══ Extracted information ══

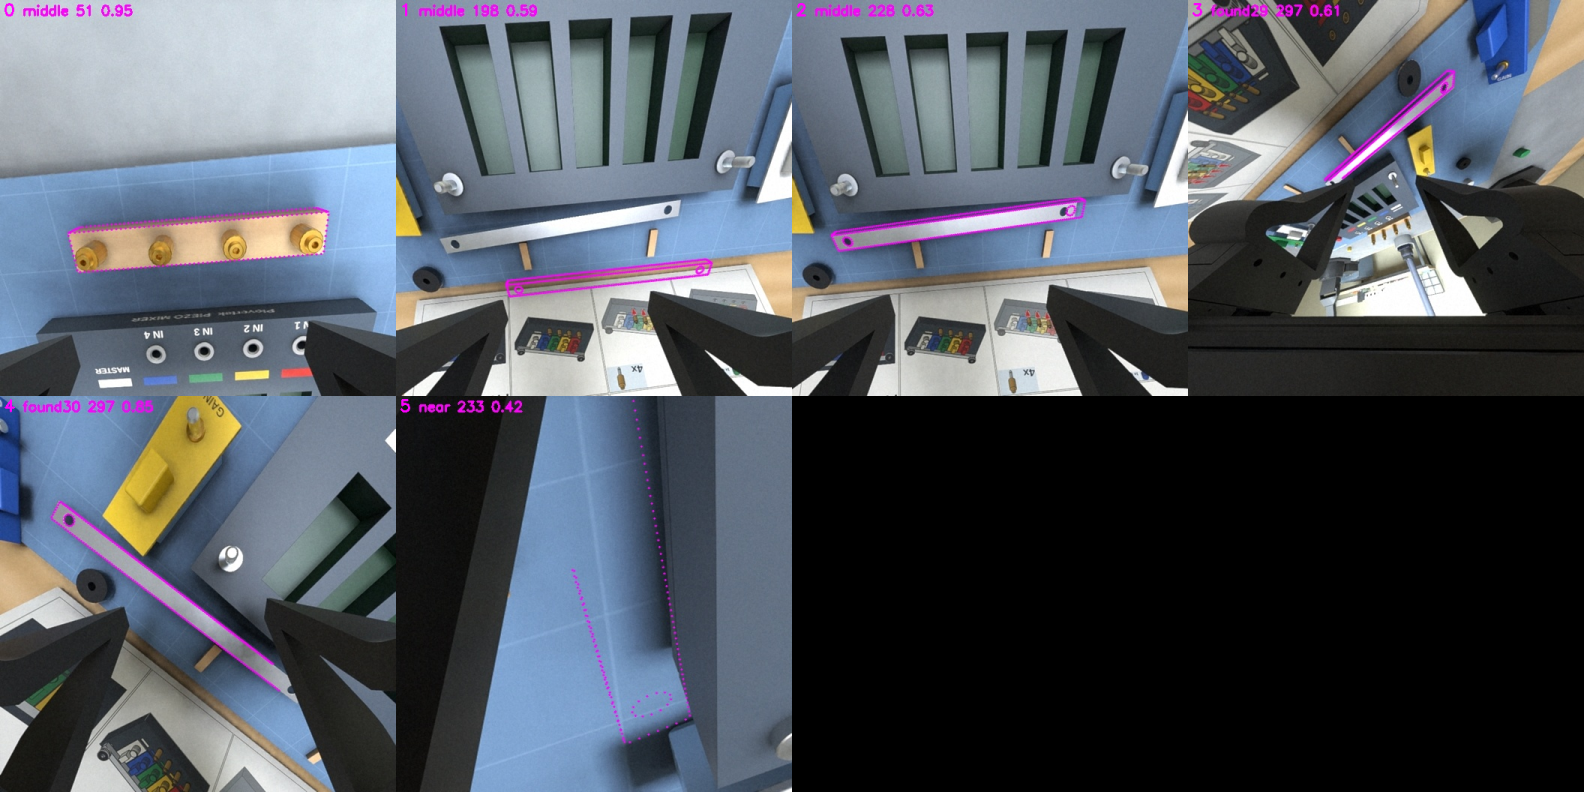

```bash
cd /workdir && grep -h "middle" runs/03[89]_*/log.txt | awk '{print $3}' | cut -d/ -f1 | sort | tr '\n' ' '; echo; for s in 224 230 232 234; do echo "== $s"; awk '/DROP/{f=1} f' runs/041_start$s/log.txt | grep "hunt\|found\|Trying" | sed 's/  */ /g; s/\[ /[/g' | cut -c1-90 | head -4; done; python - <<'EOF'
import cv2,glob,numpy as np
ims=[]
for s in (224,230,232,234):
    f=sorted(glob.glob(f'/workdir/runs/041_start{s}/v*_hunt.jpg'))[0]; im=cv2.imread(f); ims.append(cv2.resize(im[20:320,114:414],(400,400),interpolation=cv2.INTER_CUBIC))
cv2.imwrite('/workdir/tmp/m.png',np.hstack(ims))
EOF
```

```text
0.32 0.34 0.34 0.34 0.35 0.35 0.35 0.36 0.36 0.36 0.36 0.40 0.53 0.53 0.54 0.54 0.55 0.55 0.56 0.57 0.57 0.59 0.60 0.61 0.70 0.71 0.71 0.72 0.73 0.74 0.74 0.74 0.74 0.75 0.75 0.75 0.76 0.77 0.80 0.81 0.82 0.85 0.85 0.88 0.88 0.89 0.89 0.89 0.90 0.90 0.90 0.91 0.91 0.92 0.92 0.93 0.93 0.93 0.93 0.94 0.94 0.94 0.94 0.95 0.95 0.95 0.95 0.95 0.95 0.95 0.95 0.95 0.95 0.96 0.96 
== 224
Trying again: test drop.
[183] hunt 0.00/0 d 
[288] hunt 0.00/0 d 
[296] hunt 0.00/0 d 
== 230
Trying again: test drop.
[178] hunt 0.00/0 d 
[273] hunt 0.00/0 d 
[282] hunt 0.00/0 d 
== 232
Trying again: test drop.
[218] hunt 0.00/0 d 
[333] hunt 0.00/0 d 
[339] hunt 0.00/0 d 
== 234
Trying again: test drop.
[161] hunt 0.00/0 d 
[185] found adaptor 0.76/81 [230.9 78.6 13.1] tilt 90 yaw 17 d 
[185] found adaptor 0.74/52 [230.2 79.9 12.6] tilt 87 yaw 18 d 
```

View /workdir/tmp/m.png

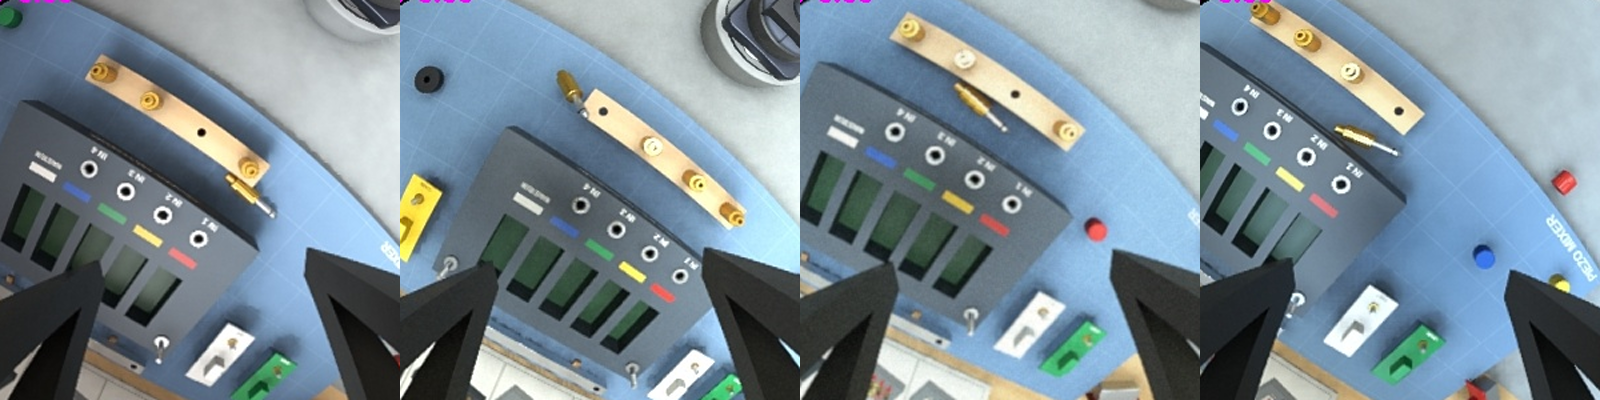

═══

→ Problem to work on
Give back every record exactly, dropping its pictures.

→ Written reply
```bash
cd /workdir && grep -h "middle" runs/03[89]_*/log.txt | awk '{print $3}' | cut -d/ -f1 | sort | tr '\n' ' '; echo; for s in 224 230 232 234; do echo "== $s"; awk '/DROP/{f=1} f' runs/041_start$s/log.txt | grep "hunt\|found\|Trying" | sed 's/  */ /g; s/\[ /[/g' | cut -c1-90 | head -4; done; python - <<'EOF'
import cv2,glob,numpy as np
ims=[]
for s in (224,230,232,234):
    f=sorted(glob.glob(f'/workdir/runs/041_start{s}/v*_hunt.jpg'))[0]; im=cv2.imread(f); ims.append(cv2.resize(im[20:320,114:414],(400,400),interpolation=cv2.INTER_CUBIC))
cv2.imwrite('/workdir/tmp/m.png',np.hstack(ims))
EOF
```

```text
0.32 0.34 0.34 0.34 0.35 0.35 0.35 0.36 0.36 0.36 0.36 0.40 0.53 0.53 0.54 0.54 0.55 0.55 0.56 0.57 0.57 0.59 0.60 0.61 0.70 0.71 0.71 0.72 0.73 0.74 0.74 0.74 0.74 0.75 0.75 0.75 0.76 0.77 0.80 0.81 0.82 0.85 0.85 0.88 0.88 0.89 0.89 0.89 0.90 0.90 0.90 0.91 0.91 0.92 0.92 0.93 0.93 0.93 0.93 0.94 0.94 0.94 0.94 0.95 0.95 0.95 0.95 0.95 0.95 0.95 0.95 0.95 0.95 0.96 0.96 
== 224
Trying again: test drop.
[183] hunt 0.00/0 d 
[288] hunt 0.00/0 d 
[296] hunt 0.00/0 d 
== 230
Trying again: test drop.
[178] hunt 0.00/0 d 
[273] hunt 0.00/0 d 
[282] hunt 0.00/0 d 
== 232
Trying again: test drop.
[218] hunt 0.00/0 d 
[333] hunt 0.00/0 d 
[339] hunt 0.00/0 d 
== 234
Trying again: test drop.
[161] hunt 0.00/0 d 
[185] found adaptor 0.76/81 [230.9 78.6 13.1] tilt 90 yaw 17 d 
[185] found adaptor 0.74/52 [230.2 79.9 12.6] tilt 87 yaw 18 d 
```

View /workdir/tmp/m.png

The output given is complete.